Нет, она не запретов боится, подумаешь.
Она просто боится.
Она трусиха. И предательница. От трусости до предательства – один шаг, так пишут во многих книжках.
Она дрожит за свою шкуру. За свою жирную шкуру, добавила мысленно Ивик и заплакала от позора. И сейчас они все поднимутся наверх, а она так и будет тут сидеть. Ей слабо. «Ну что ж ты», скажет добродушно Тен. А Диссе вздёрнет нос, и молча натянет платье, и будет разговаривать до самой школы не с ней, а с Марой, которая тоже не спортсменка, слабенькая, однако же взяла и прыгнула.
Ивик вытерла слёзы. Если увидят, что она тут ревела, – будет совсем уж позорно. Предплечья покрылись гусиной кожей, Ивик окончательно продрогла на ветру. Может, всё-таки попробовать? Посмотрела вниз – полоска воды казалась невероятно далёкой и узкой. Ивик сильнее перехватила перила.
Тяжело вздохнула, потянулась за платьем. Холодно же. И она всё равно не наберётся смелости.
Как, ну как они могут? Почему все они такие бесстрашные, такие решительные, а она…? «Ни труса, ни лжеца не назовёшь ты другом». Её уж точно никто другом не назовёт.
Мост закачался.

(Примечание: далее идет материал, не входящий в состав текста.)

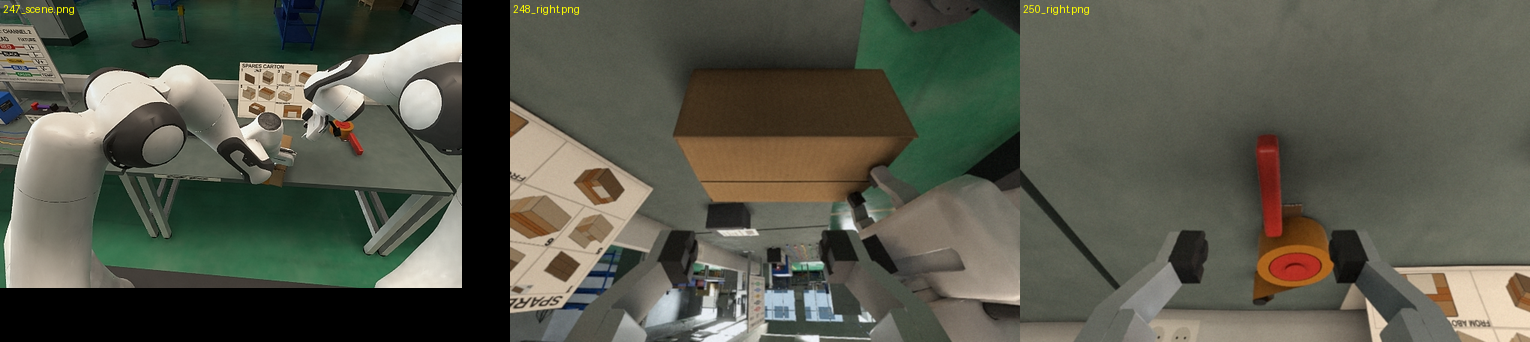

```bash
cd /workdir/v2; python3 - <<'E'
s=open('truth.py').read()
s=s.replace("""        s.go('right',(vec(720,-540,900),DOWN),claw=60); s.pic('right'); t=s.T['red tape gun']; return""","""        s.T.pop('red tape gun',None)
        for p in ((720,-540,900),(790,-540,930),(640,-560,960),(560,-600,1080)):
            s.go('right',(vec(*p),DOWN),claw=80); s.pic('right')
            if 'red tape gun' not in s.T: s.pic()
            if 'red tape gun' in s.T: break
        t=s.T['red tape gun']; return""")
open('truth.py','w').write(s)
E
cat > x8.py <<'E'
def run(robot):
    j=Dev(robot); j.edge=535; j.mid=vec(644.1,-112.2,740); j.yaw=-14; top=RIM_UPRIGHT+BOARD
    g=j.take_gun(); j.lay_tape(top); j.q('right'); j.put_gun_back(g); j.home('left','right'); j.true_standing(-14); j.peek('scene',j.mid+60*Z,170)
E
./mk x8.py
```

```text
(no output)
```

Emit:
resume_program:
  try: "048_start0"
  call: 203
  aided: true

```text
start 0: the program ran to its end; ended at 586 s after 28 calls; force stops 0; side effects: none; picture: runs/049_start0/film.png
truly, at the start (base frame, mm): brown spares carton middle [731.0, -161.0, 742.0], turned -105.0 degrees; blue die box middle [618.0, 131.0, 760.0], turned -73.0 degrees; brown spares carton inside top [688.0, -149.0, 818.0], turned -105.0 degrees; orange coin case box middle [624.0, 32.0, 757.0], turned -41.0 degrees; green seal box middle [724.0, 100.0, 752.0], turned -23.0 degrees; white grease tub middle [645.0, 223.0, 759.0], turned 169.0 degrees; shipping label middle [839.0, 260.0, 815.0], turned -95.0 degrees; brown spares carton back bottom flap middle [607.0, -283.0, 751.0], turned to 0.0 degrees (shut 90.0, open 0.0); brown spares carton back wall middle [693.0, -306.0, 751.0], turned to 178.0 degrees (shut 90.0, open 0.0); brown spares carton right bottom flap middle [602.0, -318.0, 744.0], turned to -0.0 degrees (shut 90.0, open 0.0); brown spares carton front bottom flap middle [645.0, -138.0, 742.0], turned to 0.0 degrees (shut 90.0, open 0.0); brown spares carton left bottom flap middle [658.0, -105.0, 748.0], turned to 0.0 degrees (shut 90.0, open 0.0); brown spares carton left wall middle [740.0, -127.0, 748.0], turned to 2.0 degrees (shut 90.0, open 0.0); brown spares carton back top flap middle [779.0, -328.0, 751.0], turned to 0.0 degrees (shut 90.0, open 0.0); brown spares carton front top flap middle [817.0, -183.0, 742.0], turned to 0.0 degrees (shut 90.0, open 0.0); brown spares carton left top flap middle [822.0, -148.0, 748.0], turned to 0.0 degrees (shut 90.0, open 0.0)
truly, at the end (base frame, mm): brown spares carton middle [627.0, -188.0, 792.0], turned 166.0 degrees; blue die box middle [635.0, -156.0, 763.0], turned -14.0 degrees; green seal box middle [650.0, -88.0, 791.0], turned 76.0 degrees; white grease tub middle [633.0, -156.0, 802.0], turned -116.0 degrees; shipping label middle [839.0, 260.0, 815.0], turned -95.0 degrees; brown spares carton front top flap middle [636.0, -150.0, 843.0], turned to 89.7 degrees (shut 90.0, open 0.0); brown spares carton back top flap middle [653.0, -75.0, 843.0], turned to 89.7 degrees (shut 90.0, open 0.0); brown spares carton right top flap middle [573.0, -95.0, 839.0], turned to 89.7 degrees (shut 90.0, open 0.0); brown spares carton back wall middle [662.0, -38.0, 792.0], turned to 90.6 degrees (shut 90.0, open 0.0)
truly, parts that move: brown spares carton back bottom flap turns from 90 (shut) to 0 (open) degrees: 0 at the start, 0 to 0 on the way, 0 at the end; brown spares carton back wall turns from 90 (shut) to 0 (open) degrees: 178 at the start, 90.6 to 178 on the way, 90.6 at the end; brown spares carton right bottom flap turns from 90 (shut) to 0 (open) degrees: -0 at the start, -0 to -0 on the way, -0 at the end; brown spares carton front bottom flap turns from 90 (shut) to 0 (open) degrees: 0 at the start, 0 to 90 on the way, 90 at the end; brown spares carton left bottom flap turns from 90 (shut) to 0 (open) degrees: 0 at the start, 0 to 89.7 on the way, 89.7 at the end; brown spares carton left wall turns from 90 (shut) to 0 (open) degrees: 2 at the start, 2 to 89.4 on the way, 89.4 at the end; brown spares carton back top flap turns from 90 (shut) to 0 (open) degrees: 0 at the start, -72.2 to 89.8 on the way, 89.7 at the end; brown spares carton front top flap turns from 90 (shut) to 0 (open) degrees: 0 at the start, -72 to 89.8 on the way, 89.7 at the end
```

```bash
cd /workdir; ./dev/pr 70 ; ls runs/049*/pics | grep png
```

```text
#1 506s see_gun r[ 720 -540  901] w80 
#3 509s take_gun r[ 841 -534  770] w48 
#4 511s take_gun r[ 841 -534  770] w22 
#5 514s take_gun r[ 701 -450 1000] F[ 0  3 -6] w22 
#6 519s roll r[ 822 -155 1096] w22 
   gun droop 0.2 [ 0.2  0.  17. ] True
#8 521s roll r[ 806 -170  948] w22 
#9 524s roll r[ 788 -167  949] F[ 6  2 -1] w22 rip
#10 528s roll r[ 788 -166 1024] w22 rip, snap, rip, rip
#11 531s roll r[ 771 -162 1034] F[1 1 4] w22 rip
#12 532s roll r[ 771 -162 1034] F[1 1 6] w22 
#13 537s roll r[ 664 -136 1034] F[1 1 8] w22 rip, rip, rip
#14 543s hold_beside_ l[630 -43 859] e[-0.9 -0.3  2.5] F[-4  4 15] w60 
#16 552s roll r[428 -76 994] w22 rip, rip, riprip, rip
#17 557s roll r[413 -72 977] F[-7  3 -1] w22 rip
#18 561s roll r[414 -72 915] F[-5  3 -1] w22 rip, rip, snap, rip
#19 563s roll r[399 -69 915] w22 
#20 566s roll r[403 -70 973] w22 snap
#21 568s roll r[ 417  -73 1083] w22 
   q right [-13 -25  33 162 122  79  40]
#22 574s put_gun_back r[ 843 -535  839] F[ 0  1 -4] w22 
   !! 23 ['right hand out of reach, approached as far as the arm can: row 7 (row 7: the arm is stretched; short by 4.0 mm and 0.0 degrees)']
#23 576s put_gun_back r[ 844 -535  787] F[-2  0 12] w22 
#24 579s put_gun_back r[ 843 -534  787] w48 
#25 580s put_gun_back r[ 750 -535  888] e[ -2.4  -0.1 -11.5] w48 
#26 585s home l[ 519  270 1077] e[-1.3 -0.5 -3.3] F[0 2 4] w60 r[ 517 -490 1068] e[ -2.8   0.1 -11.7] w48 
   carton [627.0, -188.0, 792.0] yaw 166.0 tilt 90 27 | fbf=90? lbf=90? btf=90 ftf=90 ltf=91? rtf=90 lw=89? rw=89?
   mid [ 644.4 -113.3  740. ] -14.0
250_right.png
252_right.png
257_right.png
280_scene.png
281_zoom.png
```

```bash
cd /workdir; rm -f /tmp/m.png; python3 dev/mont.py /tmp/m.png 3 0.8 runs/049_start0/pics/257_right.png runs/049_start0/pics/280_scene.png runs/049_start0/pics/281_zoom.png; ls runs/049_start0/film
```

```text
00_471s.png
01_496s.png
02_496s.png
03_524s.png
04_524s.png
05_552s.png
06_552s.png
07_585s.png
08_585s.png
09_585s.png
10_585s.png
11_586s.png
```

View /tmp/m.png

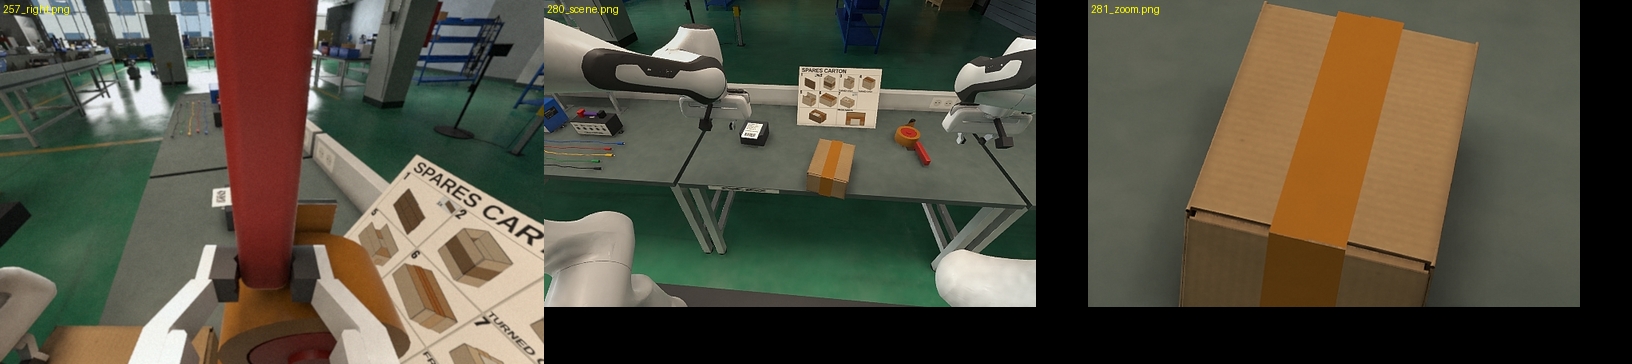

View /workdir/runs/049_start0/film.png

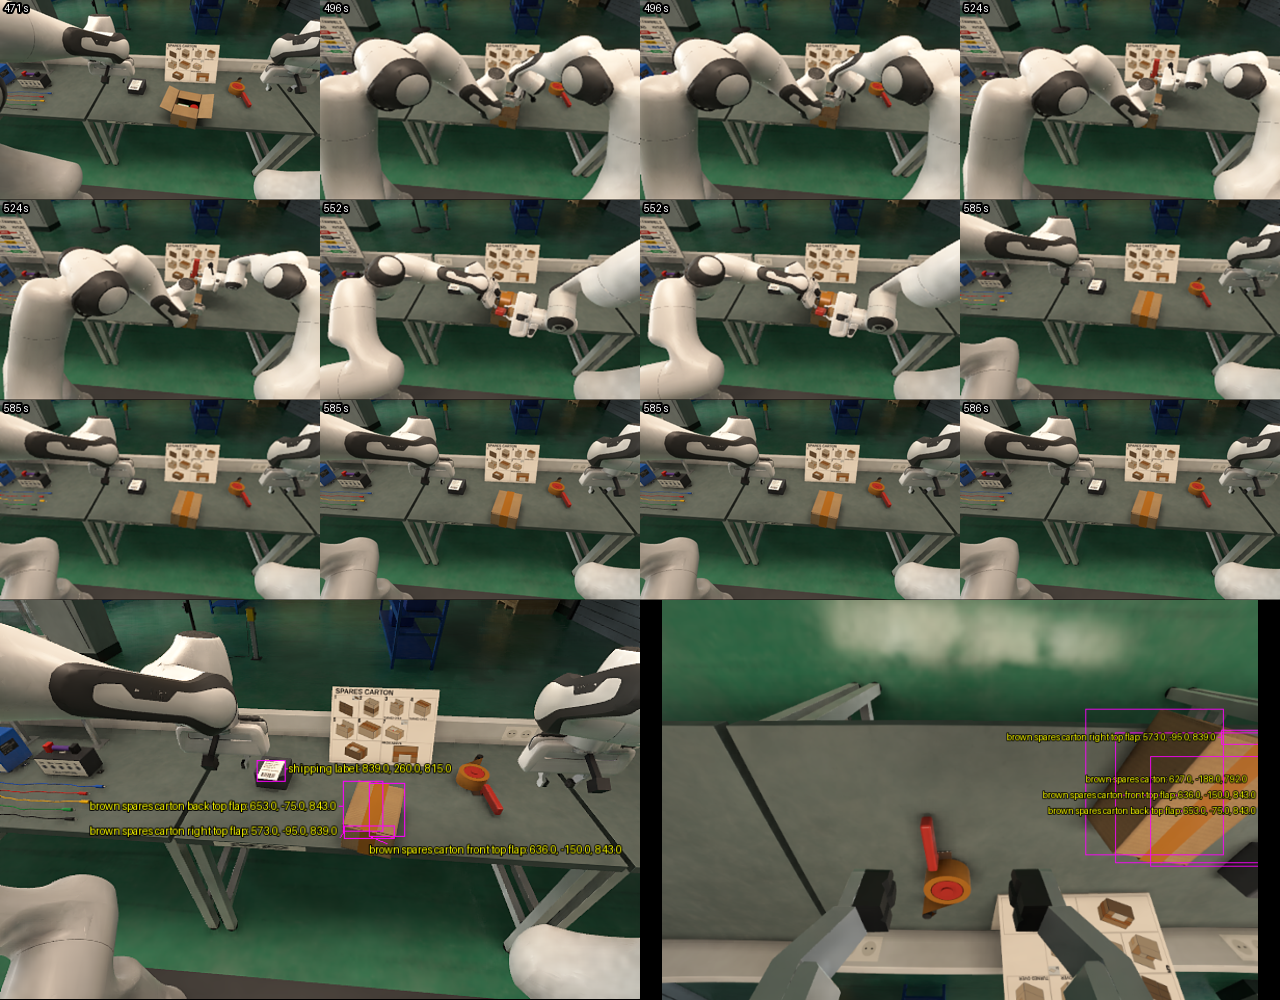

Ивик поднялась. Господи, на этом мосту и стоять-то страшно! А они идут, весёлые, раскрасневшиеся. Расхватывают одежду. Ивик стояла вся сжавшись, смотрела на ребят.
– Ну что ж ты, – добродушно сказал Тен. Он был высоким, сильным для своих лет, ещё с вирсена тренировался в секции трайна. Отец Тена – гэйн, и сам он хочет стать гэйном, но это уж как получится. Ивик знала, что Диссе немного влюблена в Тена, а больше об этом никто не догадывался.
Платье облепило мокрую фигурку Диссе. Подруга обернулась к Маре, не глядя на Ивик:
– Помоги застегнуть.
Мара зашла ей за спину, занялась пуговицами. Ивик стояла как пришибленная.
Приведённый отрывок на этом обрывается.